Washington’s Oldest Playbook: When Scandals Start Below the President
Kristi Noem’s removal amid questions over DHS spending echoes a pattern seen during Watergate, when pressure first fell on officials surrounding President Nixon.
Every now and then a headline lands that makes history people sit up a little straighter.
Not because it is the loudest story of the day. Washington produces loud stories the way Florida produces thunderstorms. They roll through constantly. Most of them pass by with a flash of lightning and a lot of noise, and by the next morning everyone is already arguing about the next storm.
But some headlines carry a different feeling.
You read them once. Then again. And something about the shape of the moment starts tugging at the back of your memory.
Not because the players are the same.
Because the pattern looks familiar.
That is the feeling hovering around the Kristi Noem situation right now.
The story itself did not begin with a firing. It rarely does. These things almost always start somewhere quieter. In this case it started with a spending controversy that most Americans would normally scroll past without a second thought. A $220 million advertising campaign run by the Department of Homeland Security that put the secretary herself front and center in the messaging.
That raised eyebrows in Congress. Not just on one side of the aisle, either. When lawmakers start asking questions about government spending, the temperature in Washington tends to change pretty quickly.
Because once Congress begins asking who approved something, the next step is almost automatic.
They bring people into a hearing room.
And hearing rooms create testimony.
Testimony creates a record.
And records have a stubborn habit of sticking around long after the cameras turn off.
During one of those hearings, Kristi Noem was asked about the role of Corey Lewandowski, a longtime political ally of Donald Trump who had been working inside the orbit of the Department of Homeland Security.
Specifically, lawmakers asked whether Lewandowski had any role in approving contracts.
Noem’s answer was simple.
No.
Quick. Clean. The kind of answer Washington hopes will close the door on a line of questioning before it gets any deeper.
But Washington has always had a complicated relationship with paperwork.
Because after the hearing, reporting began surfacing suggesting that Lewandowski may in fact have had influence over contracts and spending decisions inside DHS. Records and internal accounts began raising questions about how those approvals actually moved through the department.
That is the moment when the story changes shape.
A spending controversy is one kind of problem.
Questions about testimony are another.
Because once lawmakers start wondering whether statements made under oath match the documentary record, the story moves out of the political arena and into the legal one.
That shift is exactly where the story sits now.
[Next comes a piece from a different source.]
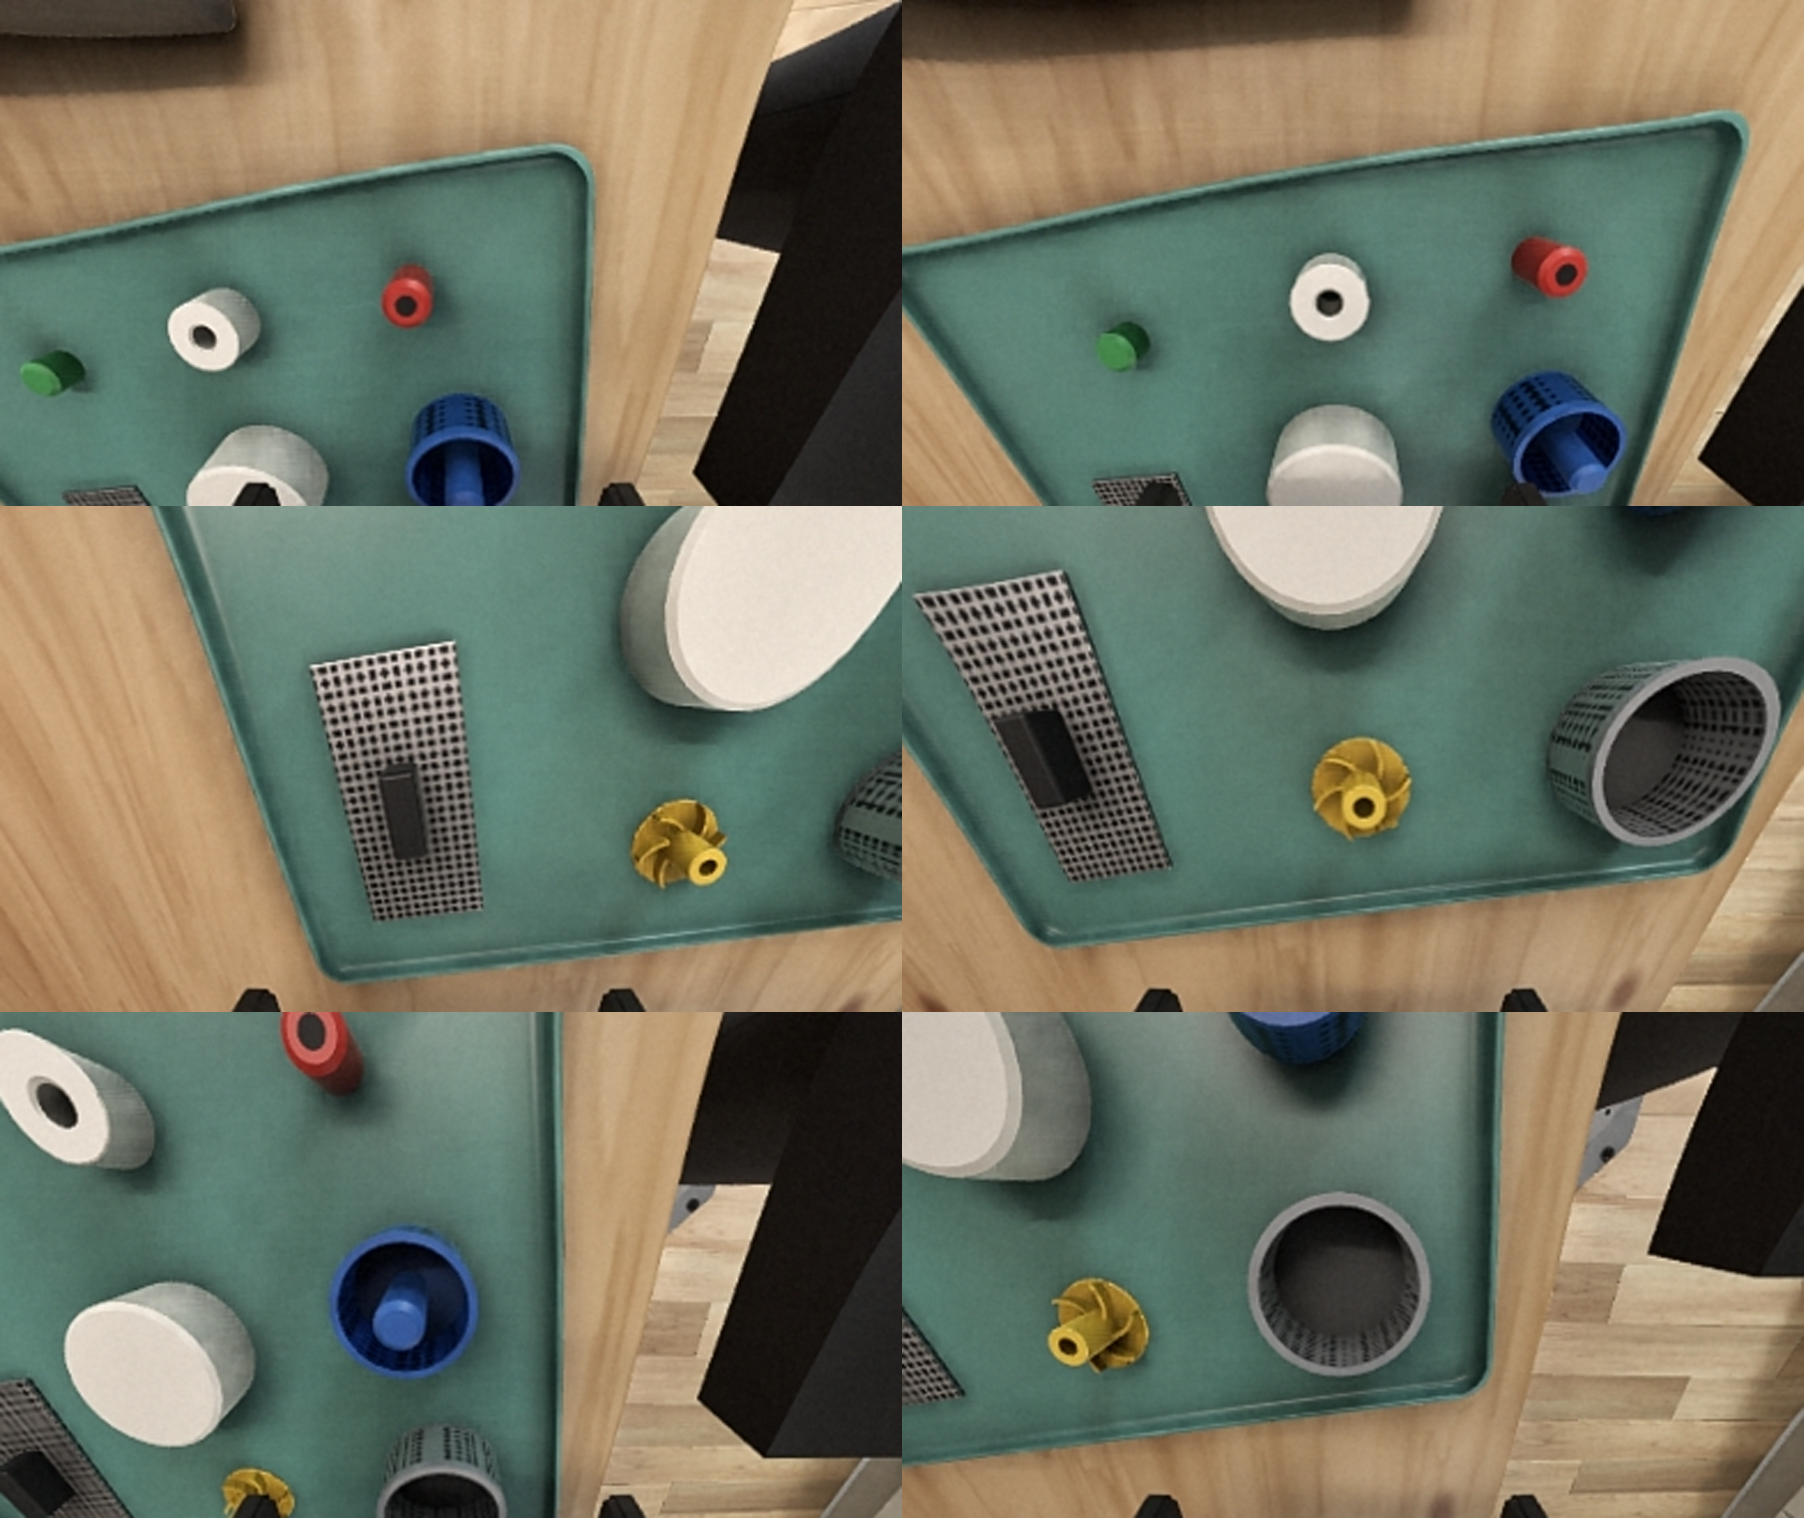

Senator Richard Blumenthal has said he intends to pursue a perjury investigation related to Noem’s testimony about Lewandowski’s role in DHS contracts. Under federal law, knowingly making false statements to Congress can carry criminal penalties. Which is why that word, perjury, tends to make the entire city stand up a little straighter.
Now watch what happened next.
The president removed her.
Just like that.
A firing. A reshuffle. Headlines announcing that the secretary was out. For a moment the story looked like it might end there. Personnel change, controversy closed, Washington moves on to the next shouting match.
But that is where history people start leaning forward in their chairs.
Because Washington has run this play before.
And if you go back far enough in the record, you eventually land on the scandal that taught the country this lesson the hard way.
Watergate.
When most Americans remember Watergate today, they picture the ending. Richard Nixon stepping down from the presidency. The helicopter lifting off the White House lawn. A president forced from office by scandal.
But that is not how the story actually unfolded.
Watergate did not begin with the president going down.
It began with everyone around him.
Investigators started with the people closest to the machinery of the operation. Advisers. Campaign officials. Staff members. People who signed things. People who approved things. People whose names appeared on documents when investigators began pulling files.
One of those men was John N. Mitchell, Nixon’s attorney general.
Mitchell had been one of the most powerful figures in the administration. He was deeply embedded in the political machinery surrounding Nixon’s reelection effort. And when investigators began unraveling the cover-up connected to the Watergate break-in, Mitchell was one of the men who went down with it.
He was convicted of conspiracy, obstruction of justice, and perjury.
He went to prison.
Meanwhile Nixon survived for quite a while.
He maneuvered.
He denied knowledge.
He created distance between himself and the people around him.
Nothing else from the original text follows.